2013-04-04 / Telling It Like It Is

Telling It Like It Is

Can Bloomberg Really Smoke Out A Hard To Kick Habit?
By Dara Mormile

Drum roll please... Congratulations to Mayor Bloomberg for his Smoke Free NYC initiative's 10th year anniversary – celebrating a decade of fast-foodies, bar-hoppers and club-goers not being able to light up a cigarette inside any establishment.

I remember when the smoking ban went into effect 10 years ago. First, many were apprehensive that it would hurt businesses – after all, what fun is going to a restaurant and not being able to spend an extra 15 minutes at your table having a post-meal puff? Being able to take a few drags at your local pub was part of the “scene.” Some business owners feared patrons wouldn't stay as long – or go to their establishment at all – knowing they couldn't enjoy their nasty habit.

On the flip side, people like myself who don't smoke were thankful for this new ban, as it would result in cleaner air and you wouldn't come home from a bar smelling like an ashtray. I didn’t support the ban 10 years ago only because I didn’t feel that smokers should be ostracized just because of their disgusting lifestyle. Yeah, cigarette smoke smells awful and discolors things as it infiltrates your hair and clothes, but I don’t have to be around it 24 hours a day. However, I don't think Bloomy's statement, made at a bar last week, holds too much statistical truth. Media outlets quoted him as saying, “Ten years later, fewer New Yorkers are smoking, we are living longer, our industries are thriving and nobody longs for a return to smoke-filled bars and restaurants."

I also don't think the Smoke Free NYC initiative has necessarily stopped people from puffing on those cancer sticks. While statistics note that smoking related deaths have declined, our city – in general – is being forced, not encouraged, to try to give up the awful habit.

Raising the price of cigarettes obviously diverts smokers who might be on a budget and they might have to rethink how to finance their habit. They might smoke less often to conserve cigarettes, but quitting completely? From the few people I know who smoke, the numerous bans and other anti-cigarette campaigns haven't really deterred them from the vice they've enjoyed since a young age. Deciding to quit on your own and being threatened by your doctor that your life is in jeopardy are two very different reasons to stop smoking.

How do you like the Health Department's anti-smoking ads with 'victims' showing off their Laryngectomy (the surgical procedure in which a doctor cuts a hole in the throat to remove cancerous tissue)? Or the ads showing a woman's finger stumps as a result of multiple amputations. Surely you'll put down that smoke when you hear the commercial featuring that middle-aged man practically hacking up his lungs at his kitchen table.

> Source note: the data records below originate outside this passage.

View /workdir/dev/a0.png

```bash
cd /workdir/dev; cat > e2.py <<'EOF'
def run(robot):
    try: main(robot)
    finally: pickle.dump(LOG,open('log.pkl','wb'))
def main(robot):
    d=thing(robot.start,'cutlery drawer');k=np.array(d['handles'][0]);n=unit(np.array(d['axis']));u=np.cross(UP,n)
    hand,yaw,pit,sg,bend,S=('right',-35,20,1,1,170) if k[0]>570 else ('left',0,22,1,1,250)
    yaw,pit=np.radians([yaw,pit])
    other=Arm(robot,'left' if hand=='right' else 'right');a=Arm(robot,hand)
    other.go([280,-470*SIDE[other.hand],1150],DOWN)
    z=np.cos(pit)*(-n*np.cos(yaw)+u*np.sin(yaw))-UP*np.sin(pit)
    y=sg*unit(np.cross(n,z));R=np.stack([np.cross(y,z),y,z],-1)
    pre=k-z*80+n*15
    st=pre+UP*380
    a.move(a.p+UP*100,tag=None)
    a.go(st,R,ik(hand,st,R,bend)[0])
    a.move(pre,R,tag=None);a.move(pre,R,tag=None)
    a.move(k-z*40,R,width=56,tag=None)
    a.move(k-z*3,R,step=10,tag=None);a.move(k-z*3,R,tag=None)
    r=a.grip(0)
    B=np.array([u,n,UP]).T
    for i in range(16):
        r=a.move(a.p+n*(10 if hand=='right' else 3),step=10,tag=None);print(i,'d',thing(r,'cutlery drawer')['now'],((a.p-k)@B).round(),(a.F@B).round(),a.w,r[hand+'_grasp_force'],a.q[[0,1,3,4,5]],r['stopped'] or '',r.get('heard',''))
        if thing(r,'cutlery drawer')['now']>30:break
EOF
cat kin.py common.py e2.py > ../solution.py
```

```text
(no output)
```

How do we know if all of these efforts actually worked or if everyone had their own personal reason for choosing or having to quit?

I hope the statistics and reports are true – that all these campaigns and bans have influenced and forced people to quit.

But, if fewer people are smoking and Hizzonor is content with the ban's success, then why did he try to implement a system where shop owners would have to hide their smokes from clear view behind a store counter? If you're a smoker who can't beat the addiction and you need that daily or weekly pack – you're going to go to the store for those cigarettes – regardless of whether they're under the counter, in the stock room or on the roof!

Ten years later, Daddy Bloomberg still doesn't seem happy with our progress. The ban hasn’t deterred people from smoking outside restaurants and bars – it will simply deter them from lighting up for an hour or so while they're in that environment. One of my friends leaves whatever restaurant we're dining in for a good 10 minutes so she can have a post-meal puff. Some people can wait until they leave a bar, club or restaurant to have their smoke – but for many who have been smoking for decades, it's not a reason to quit completely.

My father, God rest his soul, smoked until the day that he died, even though he had cancer. When he was in decent health, we would go out to eat and he couldn't wait to go outside and light up. Just because he was diverted from smoking while we were at dinner, he wasn't encouraged to quit.

Plenty of people can be seen outside of a diner or club lighting up – so, in the end, what has the ban accomplished? These days, there are plenty of people dying in their 50s and 60s – whether it's from smoking or not.

I agree, there may be fewer people smoking than there was over 20 or 30 years ago, but that seems to be a matter of personal choice and physician's threats that one's health is in jeopardy. And let's get real! We know more about the dangers of smoking now than we did in the past – it's not a glamorous habit that we want to emulate from the 1940s, with Bette Davis or Humphrey Bogart looking like they could never die from emphysema.

If you're a smoker and you're thinking of quitting – who are you going to thank? Baby Bloomy or your pure disgust with how cigarettes have ruined your health and your life? Either way, to me the 10-year celebration can go up in smoke.